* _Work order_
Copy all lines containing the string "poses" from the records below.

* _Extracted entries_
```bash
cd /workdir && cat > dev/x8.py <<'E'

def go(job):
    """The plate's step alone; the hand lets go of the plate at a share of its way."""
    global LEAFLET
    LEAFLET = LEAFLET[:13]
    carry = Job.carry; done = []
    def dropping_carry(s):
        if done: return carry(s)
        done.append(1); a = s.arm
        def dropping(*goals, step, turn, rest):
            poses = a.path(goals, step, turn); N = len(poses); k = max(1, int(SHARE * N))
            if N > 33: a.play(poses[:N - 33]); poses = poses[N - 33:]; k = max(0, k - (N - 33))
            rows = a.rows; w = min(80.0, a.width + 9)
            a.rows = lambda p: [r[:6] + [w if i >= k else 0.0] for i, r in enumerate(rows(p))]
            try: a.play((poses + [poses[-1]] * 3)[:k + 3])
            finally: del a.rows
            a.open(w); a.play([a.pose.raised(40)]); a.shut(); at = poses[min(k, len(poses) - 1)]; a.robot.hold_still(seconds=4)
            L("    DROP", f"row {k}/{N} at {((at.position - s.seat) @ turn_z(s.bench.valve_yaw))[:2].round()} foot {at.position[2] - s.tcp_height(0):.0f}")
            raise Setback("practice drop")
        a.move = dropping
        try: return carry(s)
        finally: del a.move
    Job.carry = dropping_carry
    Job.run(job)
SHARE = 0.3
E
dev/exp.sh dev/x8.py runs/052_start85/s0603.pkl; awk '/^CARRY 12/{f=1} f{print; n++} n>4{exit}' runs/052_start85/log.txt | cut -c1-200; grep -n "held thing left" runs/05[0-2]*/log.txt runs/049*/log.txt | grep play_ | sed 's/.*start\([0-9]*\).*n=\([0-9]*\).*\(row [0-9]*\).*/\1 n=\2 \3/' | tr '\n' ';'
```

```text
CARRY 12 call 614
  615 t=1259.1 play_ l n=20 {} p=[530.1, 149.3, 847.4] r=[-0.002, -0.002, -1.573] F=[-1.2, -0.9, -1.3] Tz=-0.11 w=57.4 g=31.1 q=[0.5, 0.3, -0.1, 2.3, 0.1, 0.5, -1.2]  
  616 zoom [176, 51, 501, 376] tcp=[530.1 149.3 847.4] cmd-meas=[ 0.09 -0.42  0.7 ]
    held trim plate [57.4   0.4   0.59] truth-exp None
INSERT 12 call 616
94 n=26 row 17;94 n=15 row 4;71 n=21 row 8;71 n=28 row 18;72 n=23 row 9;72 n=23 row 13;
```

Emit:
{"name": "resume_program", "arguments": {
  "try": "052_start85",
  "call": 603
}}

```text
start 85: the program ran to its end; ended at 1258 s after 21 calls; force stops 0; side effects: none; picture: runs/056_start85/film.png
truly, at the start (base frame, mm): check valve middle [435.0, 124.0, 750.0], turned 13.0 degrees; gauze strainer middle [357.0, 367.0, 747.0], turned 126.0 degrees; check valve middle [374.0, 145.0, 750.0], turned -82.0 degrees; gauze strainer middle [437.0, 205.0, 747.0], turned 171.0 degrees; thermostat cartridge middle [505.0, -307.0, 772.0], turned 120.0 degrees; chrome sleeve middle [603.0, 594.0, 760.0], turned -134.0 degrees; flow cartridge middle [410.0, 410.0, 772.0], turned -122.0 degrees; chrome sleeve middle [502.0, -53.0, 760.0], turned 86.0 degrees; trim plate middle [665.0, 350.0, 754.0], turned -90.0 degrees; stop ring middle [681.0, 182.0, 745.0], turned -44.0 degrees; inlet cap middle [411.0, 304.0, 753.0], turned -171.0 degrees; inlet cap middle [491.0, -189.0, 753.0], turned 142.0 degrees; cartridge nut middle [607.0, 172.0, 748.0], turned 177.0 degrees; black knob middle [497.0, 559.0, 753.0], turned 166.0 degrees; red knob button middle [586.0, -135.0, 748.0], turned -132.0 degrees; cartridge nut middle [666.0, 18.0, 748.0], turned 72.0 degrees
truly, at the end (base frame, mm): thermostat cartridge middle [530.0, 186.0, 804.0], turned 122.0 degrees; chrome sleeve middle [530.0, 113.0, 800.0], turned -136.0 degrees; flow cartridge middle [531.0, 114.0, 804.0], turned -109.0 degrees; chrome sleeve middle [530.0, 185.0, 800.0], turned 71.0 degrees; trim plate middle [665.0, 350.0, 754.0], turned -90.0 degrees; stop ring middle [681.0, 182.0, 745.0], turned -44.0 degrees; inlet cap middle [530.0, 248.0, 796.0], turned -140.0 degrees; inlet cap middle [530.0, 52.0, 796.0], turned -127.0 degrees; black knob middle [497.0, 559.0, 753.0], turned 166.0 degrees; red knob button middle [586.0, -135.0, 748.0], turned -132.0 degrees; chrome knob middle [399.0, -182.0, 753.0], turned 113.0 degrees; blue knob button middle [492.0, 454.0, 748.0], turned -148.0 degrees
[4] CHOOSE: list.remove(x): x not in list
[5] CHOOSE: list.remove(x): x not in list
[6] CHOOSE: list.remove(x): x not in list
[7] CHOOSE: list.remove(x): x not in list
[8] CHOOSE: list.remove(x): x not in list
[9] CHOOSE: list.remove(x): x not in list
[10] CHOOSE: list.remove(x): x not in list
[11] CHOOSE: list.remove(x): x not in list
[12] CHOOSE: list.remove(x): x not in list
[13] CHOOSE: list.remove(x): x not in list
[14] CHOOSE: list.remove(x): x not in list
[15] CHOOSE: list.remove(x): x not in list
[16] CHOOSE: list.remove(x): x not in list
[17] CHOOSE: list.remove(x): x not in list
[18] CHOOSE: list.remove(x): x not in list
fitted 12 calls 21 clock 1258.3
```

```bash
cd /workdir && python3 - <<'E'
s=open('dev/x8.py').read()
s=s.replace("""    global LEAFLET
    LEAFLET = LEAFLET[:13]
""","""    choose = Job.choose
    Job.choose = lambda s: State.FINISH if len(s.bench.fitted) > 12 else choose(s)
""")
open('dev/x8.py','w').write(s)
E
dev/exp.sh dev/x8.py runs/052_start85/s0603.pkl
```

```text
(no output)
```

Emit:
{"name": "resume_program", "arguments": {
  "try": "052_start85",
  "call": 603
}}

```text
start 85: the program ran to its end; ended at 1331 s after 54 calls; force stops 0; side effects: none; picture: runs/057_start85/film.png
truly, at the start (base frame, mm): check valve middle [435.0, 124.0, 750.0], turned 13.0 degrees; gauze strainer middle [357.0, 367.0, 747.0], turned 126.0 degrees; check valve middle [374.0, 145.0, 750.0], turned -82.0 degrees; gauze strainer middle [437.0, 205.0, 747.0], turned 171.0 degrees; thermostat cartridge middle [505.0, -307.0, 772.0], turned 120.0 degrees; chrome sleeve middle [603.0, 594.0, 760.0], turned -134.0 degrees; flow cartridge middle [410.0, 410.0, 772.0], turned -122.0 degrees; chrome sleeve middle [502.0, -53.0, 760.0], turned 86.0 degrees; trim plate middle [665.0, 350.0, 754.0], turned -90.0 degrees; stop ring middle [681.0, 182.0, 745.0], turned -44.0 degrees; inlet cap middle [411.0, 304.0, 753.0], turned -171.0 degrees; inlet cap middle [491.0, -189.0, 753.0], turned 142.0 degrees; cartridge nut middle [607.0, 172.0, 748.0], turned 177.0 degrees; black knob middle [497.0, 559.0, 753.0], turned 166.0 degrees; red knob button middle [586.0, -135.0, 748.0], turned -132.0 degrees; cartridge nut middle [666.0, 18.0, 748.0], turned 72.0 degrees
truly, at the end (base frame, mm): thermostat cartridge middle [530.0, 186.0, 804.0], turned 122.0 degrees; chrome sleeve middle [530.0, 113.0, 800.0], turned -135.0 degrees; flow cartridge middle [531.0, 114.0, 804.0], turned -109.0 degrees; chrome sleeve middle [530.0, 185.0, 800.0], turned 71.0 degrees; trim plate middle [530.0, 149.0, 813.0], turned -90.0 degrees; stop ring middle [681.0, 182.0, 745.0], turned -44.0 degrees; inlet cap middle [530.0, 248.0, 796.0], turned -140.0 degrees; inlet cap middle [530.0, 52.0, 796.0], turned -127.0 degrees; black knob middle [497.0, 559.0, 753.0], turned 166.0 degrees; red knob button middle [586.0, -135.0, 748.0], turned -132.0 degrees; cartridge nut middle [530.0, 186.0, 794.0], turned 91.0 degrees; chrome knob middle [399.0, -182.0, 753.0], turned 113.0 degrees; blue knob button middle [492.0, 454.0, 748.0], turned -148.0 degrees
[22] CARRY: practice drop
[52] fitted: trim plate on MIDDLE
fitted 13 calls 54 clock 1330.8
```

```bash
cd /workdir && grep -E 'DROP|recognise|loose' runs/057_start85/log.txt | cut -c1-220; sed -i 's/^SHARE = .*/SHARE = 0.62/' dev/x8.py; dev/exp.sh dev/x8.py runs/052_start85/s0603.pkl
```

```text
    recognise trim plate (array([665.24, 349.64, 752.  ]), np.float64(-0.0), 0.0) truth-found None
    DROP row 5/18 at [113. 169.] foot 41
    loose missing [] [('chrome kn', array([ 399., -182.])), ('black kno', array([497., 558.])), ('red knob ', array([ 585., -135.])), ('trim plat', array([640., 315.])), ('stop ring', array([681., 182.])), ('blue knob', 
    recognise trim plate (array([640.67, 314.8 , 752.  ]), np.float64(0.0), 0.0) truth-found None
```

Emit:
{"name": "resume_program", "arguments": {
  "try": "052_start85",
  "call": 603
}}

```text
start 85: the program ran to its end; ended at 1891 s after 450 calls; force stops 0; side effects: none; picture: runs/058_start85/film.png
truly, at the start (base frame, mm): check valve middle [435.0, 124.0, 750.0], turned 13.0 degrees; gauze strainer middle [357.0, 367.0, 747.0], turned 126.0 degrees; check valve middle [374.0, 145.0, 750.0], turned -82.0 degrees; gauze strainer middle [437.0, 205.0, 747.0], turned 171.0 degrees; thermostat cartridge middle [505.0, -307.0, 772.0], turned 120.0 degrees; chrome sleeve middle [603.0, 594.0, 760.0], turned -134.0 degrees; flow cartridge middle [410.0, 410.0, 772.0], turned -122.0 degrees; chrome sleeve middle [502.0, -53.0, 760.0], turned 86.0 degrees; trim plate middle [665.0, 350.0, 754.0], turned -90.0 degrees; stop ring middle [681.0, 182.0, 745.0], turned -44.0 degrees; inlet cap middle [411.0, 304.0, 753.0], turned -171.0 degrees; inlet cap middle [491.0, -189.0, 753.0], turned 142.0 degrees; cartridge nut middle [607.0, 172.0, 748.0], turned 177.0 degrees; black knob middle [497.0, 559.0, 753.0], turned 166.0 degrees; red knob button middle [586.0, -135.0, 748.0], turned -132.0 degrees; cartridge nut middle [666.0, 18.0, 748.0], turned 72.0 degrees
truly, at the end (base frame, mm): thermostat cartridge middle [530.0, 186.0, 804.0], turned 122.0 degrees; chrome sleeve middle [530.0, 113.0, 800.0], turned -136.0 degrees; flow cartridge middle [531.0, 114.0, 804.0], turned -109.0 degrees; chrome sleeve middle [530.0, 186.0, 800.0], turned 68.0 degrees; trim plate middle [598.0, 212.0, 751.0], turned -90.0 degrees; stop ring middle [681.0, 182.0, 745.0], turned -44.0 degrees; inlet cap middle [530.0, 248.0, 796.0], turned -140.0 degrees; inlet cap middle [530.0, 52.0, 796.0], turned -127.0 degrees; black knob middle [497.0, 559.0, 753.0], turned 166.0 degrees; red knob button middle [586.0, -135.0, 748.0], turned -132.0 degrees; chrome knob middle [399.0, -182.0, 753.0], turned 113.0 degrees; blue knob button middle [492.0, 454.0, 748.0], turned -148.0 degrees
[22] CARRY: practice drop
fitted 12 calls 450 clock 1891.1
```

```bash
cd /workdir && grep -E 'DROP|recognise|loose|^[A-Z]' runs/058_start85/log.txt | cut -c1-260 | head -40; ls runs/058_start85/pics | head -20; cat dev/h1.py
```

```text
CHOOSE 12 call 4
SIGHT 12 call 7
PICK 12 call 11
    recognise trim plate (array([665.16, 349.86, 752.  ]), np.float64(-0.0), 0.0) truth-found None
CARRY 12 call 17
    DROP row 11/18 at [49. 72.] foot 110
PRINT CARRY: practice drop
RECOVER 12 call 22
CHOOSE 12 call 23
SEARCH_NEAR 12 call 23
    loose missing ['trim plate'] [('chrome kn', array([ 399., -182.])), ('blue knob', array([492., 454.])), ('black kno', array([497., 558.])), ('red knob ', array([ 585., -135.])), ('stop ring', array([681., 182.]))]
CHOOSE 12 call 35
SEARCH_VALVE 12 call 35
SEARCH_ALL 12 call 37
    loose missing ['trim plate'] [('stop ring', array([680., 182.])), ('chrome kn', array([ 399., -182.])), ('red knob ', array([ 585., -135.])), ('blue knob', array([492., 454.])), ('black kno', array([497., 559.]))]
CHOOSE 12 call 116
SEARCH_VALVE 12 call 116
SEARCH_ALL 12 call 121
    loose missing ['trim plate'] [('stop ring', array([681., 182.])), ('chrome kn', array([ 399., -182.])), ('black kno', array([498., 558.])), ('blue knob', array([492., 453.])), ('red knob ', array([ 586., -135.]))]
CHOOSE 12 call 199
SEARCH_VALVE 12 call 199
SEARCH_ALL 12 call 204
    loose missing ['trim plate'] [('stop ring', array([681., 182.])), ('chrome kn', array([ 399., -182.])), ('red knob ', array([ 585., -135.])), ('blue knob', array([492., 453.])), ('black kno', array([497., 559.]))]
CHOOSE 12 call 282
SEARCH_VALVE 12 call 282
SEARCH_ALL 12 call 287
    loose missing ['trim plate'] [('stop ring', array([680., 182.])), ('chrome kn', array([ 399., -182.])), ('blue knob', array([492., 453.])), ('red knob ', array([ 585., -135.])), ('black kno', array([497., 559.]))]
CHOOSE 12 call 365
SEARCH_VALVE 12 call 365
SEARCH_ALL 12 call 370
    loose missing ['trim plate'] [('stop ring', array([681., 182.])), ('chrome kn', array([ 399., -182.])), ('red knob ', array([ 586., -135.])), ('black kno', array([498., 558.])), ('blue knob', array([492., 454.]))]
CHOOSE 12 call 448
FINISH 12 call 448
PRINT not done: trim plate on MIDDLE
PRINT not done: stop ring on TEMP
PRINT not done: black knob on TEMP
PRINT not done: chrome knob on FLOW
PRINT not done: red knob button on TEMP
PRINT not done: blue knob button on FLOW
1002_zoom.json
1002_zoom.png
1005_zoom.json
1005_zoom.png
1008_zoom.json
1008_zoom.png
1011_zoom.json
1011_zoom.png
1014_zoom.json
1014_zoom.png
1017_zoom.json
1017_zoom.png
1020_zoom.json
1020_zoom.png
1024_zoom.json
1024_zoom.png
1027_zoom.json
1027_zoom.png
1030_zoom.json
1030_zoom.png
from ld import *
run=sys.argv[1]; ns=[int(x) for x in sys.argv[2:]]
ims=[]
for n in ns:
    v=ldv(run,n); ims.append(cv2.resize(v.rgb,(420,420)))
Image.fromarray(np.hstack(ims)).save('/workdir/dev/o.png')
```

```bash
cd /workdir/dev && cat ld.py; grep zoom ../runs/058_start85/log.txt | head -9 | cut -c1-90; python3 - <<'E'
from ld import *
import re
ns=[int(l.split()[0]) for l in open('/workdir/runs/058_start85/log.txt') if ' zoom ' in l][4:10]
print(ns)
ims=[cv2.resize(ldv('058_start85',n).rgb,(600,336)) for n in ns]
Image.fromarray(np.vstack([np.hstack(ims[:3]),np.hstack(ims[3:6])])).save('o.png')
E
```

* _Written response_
            poses = a.path(goals, step, turn); N = len(poses); k = max(1, int(SHARE * N))
            if N > 33: a.play(poses[:N - 33]); poses = poses[N - 33:]; k = max(0, k - (N - 33))
            try: a.play((poses + [poses[-1]] * 3)[:k + 3])
            a.open(w); a.play([a.pose.raised(40)]); a.shut(); at = poses[min(k, len(poses) - 1)]; a.robot.hold_still(seconds=4)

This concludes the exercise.